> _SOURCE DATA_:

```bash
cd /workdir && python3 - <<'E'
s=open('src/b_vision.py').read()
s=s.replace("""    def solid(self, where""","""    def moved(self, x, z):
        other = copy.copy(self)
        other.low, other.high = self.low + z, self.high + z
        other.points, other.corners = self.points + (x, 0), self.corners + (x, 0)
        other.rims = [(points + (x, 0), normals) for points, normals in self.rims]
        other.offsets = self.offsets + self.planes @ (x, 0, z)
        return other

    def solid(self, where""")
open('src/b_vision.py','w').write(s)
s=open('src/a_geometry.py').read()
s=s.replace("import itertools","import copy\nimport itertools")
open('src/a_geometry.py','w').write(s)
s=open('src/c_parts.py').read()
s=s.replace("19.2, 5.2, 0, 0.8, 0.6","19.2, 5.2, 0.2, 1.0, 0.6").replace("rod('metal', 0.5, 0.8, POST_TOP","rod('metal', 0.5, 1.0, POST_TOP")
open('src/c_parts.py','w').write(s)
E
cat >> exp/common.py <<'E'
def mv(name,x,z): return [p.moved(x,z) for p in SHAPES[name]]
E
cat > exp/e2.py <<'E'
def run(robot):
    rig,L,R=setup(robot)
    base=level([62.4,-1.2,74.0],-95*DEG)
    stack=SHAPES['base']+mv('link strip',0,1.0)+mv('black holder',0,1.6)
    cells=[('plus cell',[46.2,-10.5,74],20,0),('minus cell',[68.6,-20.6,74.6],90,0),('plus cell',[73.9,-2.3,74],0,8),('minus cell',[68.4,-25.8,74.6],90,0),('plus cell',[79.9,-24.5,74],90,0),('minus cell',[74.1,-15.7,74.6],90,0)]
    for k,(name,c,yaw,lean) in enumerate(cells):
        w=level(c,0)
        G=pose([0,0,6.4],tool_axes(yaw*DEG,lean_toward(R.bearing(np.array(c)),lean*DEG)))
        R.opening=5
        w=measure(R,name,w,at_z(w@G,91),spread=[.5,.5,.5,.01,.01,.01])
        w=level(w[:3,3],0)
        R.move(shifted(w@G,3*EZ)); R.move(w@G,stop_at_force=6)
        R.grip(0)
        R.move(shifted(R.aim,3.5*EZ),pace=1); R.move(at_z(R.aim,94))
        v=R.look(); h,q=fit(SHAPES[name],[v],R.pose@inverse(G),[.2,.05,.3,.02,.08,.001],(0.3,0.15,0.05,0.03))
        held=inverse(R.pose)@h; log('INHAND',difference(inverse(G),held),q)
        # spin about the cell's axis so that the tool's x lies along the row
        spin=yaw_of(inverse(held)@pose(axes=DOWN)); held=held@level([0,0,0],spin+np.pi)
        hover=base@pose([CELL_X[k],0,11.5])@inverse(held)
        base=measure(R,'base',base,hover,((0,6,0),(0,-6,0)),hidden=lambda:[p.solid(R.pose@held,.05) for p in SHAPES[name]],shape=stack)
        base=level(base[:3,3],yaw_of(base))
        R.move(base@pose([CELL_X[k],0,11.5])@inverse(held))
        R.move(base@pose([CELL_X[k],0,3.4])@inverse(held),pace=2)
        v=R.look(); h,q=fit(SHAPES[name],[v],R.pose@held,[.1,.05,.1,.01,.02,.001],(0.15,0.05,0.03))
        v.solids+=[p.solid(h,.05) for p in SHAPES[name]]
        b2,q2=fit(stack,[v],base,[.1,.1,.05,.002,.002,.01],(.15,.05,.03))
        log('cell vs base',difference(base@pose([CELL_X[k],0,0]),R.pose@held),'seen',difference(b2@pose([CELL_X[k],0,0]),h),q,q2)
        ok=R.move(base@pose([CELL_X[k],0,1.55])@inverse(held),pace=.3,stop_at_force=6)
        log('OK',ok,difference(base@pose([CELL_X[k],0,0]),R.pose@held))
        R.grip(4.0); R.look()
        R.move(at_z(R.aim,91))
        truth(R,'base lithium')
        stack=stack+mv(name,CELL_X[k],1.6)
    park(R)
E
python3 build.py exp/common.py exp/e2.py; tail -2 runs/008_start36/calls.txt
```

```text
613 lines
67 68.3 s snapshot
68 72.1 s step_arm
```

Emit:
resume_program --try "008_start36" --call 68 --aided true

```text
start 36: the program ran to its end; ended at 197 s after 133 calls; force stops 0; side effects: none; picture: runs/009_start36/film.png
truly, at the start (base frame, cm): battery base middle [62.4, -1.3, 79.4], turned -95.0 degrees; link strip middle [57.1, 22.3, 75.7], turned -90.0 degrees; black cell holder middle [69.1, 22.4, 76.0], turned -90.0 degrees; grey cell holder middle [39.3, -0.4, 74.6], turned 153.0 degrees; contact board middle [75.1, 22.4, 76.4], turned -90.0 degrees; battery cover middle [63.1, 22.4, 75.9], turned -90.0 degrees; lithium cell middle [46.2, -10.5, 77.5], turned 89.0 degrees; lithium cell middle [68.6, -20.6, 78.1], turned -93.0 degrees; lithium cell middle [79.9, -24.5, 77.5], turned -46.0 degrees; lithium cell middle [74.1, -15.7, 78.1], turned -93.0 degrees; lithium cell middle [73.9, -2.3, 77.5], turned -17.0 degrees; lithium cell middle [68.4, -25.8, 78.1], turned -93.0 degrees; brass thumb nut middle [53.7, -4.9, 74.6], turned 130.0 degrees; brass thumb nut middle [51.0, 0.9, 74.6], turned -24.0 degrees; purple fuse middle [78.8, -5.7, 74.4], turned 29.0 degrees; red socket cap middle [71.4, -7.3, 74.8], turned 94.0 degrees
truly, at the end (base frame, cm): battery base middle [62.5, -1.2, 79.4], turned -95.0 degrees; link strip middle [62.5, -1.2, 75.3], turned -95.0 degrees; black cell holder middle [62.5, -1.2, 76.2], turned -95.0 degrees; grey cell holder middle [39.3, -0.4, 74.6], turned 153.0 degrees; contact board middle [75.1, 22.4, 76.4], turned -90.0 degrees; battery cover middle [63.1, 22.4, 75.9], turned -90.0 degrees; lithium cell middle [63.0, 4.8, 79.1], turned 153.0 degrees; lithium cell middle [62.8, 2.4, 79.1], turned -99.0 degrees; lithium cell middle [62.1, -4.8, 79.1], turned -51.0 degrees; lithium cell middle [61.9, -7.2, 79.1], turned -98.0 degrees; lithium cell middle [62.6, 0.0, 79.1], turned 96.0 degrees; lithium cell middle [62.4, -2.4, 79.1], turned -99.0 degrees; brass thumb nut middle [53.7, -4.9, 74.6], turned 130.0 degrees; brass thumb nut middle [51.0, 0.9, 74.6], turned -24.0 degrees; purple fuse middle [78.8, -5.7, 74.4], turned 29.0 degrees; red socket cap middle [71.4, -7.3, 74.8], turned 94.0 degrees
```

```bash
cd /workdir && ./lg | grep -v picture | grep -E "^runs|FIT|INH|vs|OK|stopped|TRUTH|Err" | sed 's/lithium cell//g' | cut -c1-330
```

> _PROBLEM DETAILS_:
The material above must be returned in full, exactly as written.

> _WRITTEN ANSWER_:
```bash
cd /workdir && python3 - <<'E'
s=open('src/b_vision.py').read()
s=s.replace("""    def solid(self, where""","""    def moved(self, x, z):
        other = copy.copy(self)
        other.low, other.high = self.low + z, self.high + z
        other.points, other.corners = self.points + (x, 0), self.corners + (x, 0)
        other.rims = [(points + (x, 0), normals) for points, normals in self.rims]
        other.offsets = self.offsets + self.planes @ (x, 0, z)
        return other

    def solid(self, where""")
open('src/b_vision.py','w').write(s)
s=open('src/a_geometry.py').read()
s=s.replace("import itertools","import copy\nimport itertools")
open('src/a_geometry.py','w').write(s)
s=open('src/c_parts.py').read()
s=s.replace("19.2, 5.2, 0, 0.8, 0.6","19.2, 5.2, 0.2, 1.0, 0.6").replace("rod('metal', 0.5, 0.8, POST_TOP","rod('metal', 0.5, 1.0, POST_TOP")
open('src/c_parts.py','w').write(s)
E
cat >> exp/common.py <<'E'
def mv(name,x,z): return [p.moved(x,z) for p in SHAPES[name]]
E
cat > exp/e2.py <<'E'
def run(robot):
    rig,L,R=setup(robot)
    base=level([62.4,-1.2,74.0],-95*DEG)
    stack=SHAPES['base']+mv('link strip',0,1.0)+mv('black holder',0,1.6)
    cells=[('plus cell',[46.2,-10.5,74],20,0),('minus cell',[68.6,-20.6,74.6],90,0),('plus cell',[73.9,-2.3,74],0,8),('minus cell',[68.4,-25.8,74.6],90,0),('plus cell',[79.9,-24.5,74],90,0),('minus cell',[74.1,-15.7,74.6],90,0)]
    for k,(name,c,yaw,lean) in enumerate(cells):
        w=level(c,0)
        G=pose([0,0,6.4],tool_axes(yaw*DEG,lean_toward(R.bearing(np.array(c)),lean*DEG)))
        R.opening=5
        w=measure(R,name,w,at_z(w@G,91),spread=[.5,.5,.5,.01,.01,.01])
        w=level(w[:3,3],0)
        R.move(shifted(w@G,3*EZ)); R.move(w@G,stop_at_force=6)
        R.grip(0)
        R.move(shifted(R.aim,3.5*EZ),pace=1); R.move(at_z(R.aim,94))
        v=R.look(); h,q=fit(SHAPES[name],[v],R.pose@inverse(G),[.2,.05,.3,.02,.08,.001],(0.3,0.15,0.05,0.03))
        held=inverse(R.pose)@h; log('INHAND',difference(inverse(G),held),q)
        # spin about the cell's axis so that the tool's x lies along the row
        spin=yaw_of(inverse(held)@pose(axes=DOWN)); held=held@level([0,0,0],spin+np.pi)
        hover=base@pose([CELL_X[k],0,11.5])@inverse(held)
        base=measure(R,'base',base,hover,((0,6,0),(0,-6,0)),hidden=lambda:[p.solid(R.pose@held,.05) for p in SHAPES[name]],shape=stack)
        base=level(base[:3,3],yaw_of(base))
        R.move(base@pose([CELL_X[k],0,11.5])@inverse(held))
        R.move(base@pose([CELL_X[k],0,3.4])@inverse(held),pace=2)
        v=R.look(); h,q=fit(SHAPES[name],[v],R.pose@held,[.1,.05,.1,.01,.02,.001],(0.15,0.05,0.03))
        v.solids+=[p.solid(h,.05) for p in SHAPES[name]]
        b2,q2=fit(stack,[v],base,[.1,.1,.05,.002,.002,.01],(.15,.05,.03))
        log('cell vs base',difference(base@pose([CELL_X[k],0,0]),R.pose@held),'seen',difference(b2@pose([CELL_X[k],0,0]),h),q,q2)
        ok=R.move(base@pose([CELL_X[k],0,1.55])@inverse(held),pace=.3,stop_at_force=6)
        log('OK',ok,difference(base@pose([CELL_X[k],0,0]),R.pose@held))
        R.grip(4.0); R.look()
        R.move(at_z(R.aim,91))
        truth(R,'base lithium')
        stack=stack+mv(name,CELL_X[k],1.6)
    park(R)
E
python3 build.py exp/common.py exp/e2.py; tail -2 runs/008_start36/calls.txt
```

```text
613 lines
67 68.3 s snapshot
68 72.1 s step_arm
```

Emit:
resume_program --try "008_start36" --call 68 --aided true

```text
start 36: the program ran to its end; ended at 197 s after 133 calls; force stops 0; side effects: none; picture: runs/009_start36/film.png
truly, at the start (base frame, cm): battery base middle [62.4, -1.3, 79.4], turned -95.0 degrees; link strip middle [57.1, 22.3, 75.7], turned -90.0 degrees; black cell holder middle [69.1, 22.4, 76.0], turned -90.0 degrees; grey cell holder middle [39.3, -0.4, 74.6], turned 153.0 degrees; contact board middle [75.1, 22.4, 76.4], turned -90.0 degrees; battery cover middle [63.1, 22.4, 75.9], turned -90.0 degrees; lithium cell middle [46.2, -10.5, 77.5], turned 89.0 degrees; lithium cell middle [68.6, -20.6, 78.1], turned -93.0 degrees; lithium cell middle [79.9, -24.5, 77.5], turned -46.0 degrees; lithium cell middle [74.1, -15.7, 78.1], turned -93.0 degrees; lithium cell middle [73.9, -2.3, 77.5], turned -17.0 degrees; lithium cell middle [68.4, -25.8, 78.1], turned -93.0 degrees; brass thumb nut middle [53.7, -4.9, 74.6], turned 130.0 degrees; brass thumb nut middle [51.0, 0.9, 74.6], turned -24.0 degrees; purple fuse middle [78.8, -5.7, 74.4], turned 29.0 degrees; red socket cap middle [71.4, -7.3, 74.8], turned 94.0 degrees
truly, at the end (base frame, cm): battery base middle [62.5, -1.2, 79.4], turned -95.0 degrees; link strip middle [62.5, -1.2, 75.3], turned -95.0 degrees; black cell holder middle [62.5, -1.2, 76.2], turned -95.0 degrees; grey cell holder middle [39.3, -0.4, 74.6], turned 153.0 degrees; contact board middle [75.1, 22.4, 76.4], turned -90.0 degrees; battery cover middle [63.1, 22.4, 75.9], turned -90.0 degrees; lithium cell middle [63.0, 4.8, 79.1], turned 153.0 degrees; lithium cell middle [62.8, 2.4, 79.1], turned -99.0 degrees; lithium cell middle [62.1, -4.8, 79.1], turned -51.0 degrees; lithium cell middle [61.9, -7.2, 79.1], turned -98.0 degrees; lithium cell middle [62.6, 0.0, 79.1], turned 96.0 degrees; lithium cell middle [62.4, -2.4, 79.1], turned -99.0 degrees; brass thumb nut middle [53.7, -4.9, 74.6], turned 130.0 degrees; brass thumb nut middle [51.0, 0.9, 74.6], turned -24.0 degrees; purple fuse middle [78.8, -5.7, 74.4], turned 29.0 degrees; red socket cap middle [71.4, -7.3, 74.8], turned 94.0 degrees
```

```bash
cd /workdir && ./lg | grep -v picture | grep -E "^runs|FIT|INH|vs|OK|stopped|TRUTH|Err" | sed 's/lithium cell//g' | cut -c1-330
```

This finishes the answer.